In the wake of Health Minister Eric Hoskins’ decision to ask Premier Kathleen Wynne’s privatization guru, Ed Clark, to appraise the monetary value of the electronic health records agency, the Ontario Medical Association is sounding the alarm over patient privacy.

“To be clear, Ontario’s physicians are very concerned about the sanctity of the information shared by their patients in the context of the physician-patient relationship,” wrote OMA president Dr. Virginia Walley in an open letter to Clark on Thursday.

“We have grave concerns about how your mandate from Minister Hoskins is being interpreted,” Walley wrote to the former TD Bank CEO, who now serves as an unpaid advisor to the premier.

“We are particularly concerned to read in media reports that the government may be seeking to monetize this data-gathering ability for profit,” she continued, as she urged “safeguards” to protect patients.

Walley, whose organization represents the province’s 42,000 doctors, also took issue with the government’s assertion that its digital health strategy is paying off dividends.

“The blunt reality is that we do not currently have a functional eHealth system that benefits patient care and it is unclear to us currently how your mandate from Minister Hoskins will help encourage or support this,” she wrote.
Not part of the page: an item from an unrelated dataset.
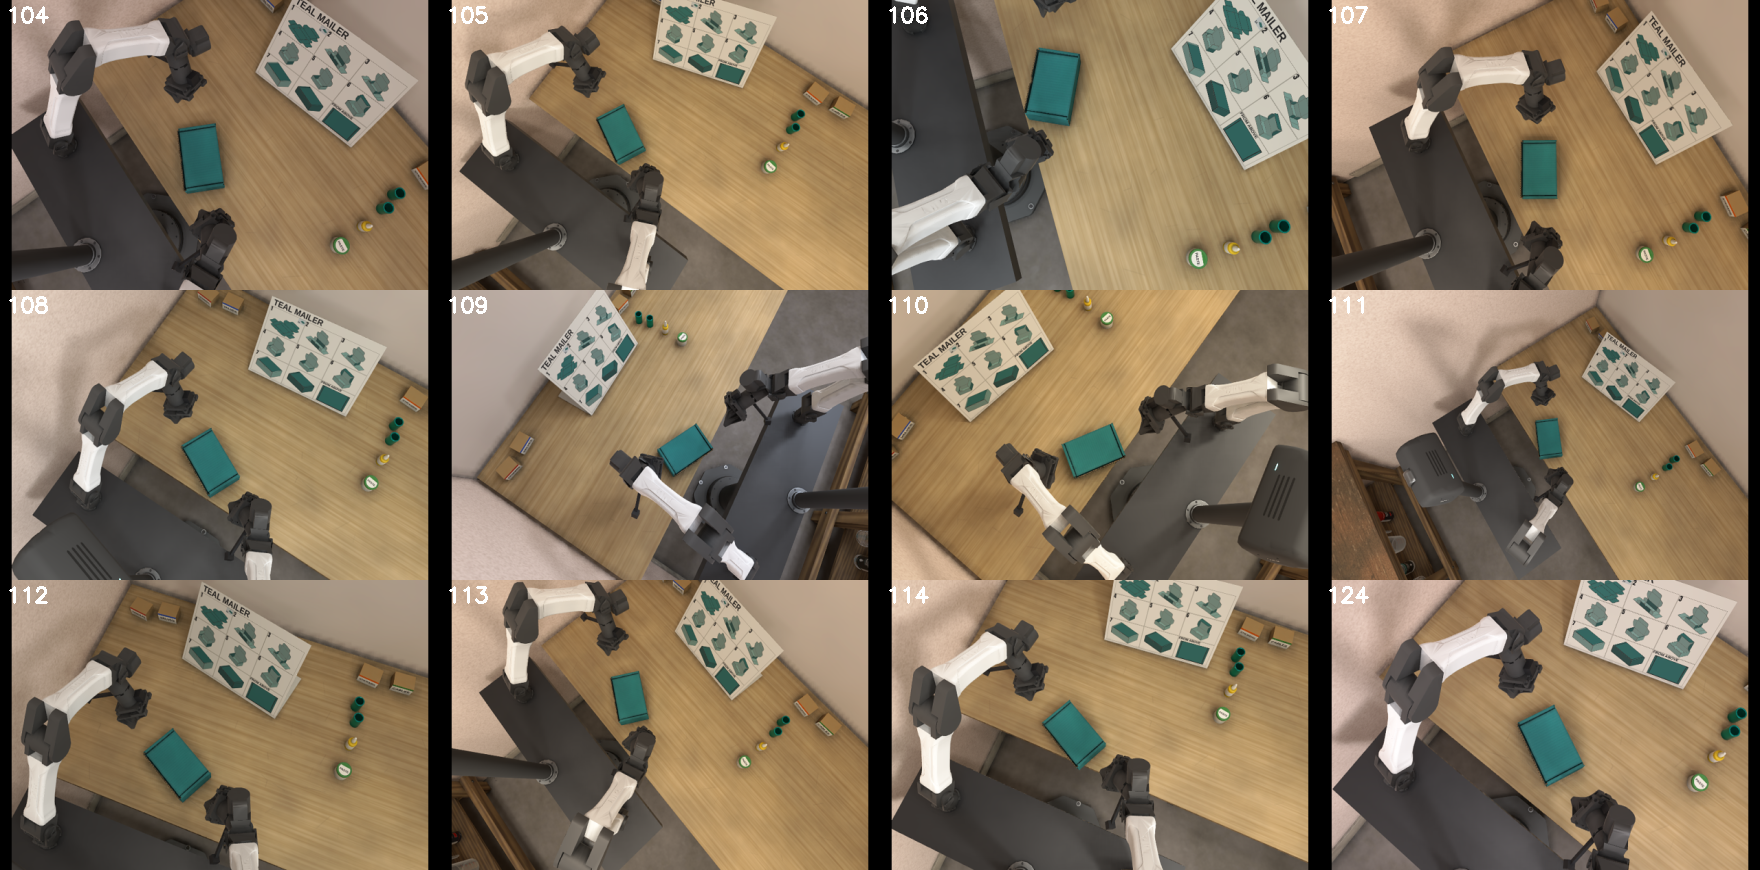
Her letter comes two months after doctors rejected a four-year contract negotiated by the OMA and the provincial government.

On Wednesday, Hoskins denied that requesting Clark, who recommended the sell-off of Hydro One, to assess the value of eHealth was about privatization, saying it’s “so we can understand the assets.”

“In a sense, it’s almost like taking an inventory. A tremendous amount has been accomplished through the development of our digital health strategy . . . 80 per cent of primary care providers use it in their offices,” the minister said.

“So it’s prudent to see what that inventory is to establish the value of the assets, both from an infrastructure perspective, but also, importantly, (from an) intellectual-property perspective, so we can leverage that as we go forward with a new strategy,” he said.

“Let me be clear about one thing . . . there will be no sale of eHealth or its assets or its intellectual property.”

As the Star revealed Thursday, the Liberals want Clark to deliver a valuation of eHealth ahead of what could be a critical report on the agency from Auditor General Bonnie Lysyk later this fall.

The government hopes Clark will conclude the database is worth much more than the hundreds of millions invested in it over the years.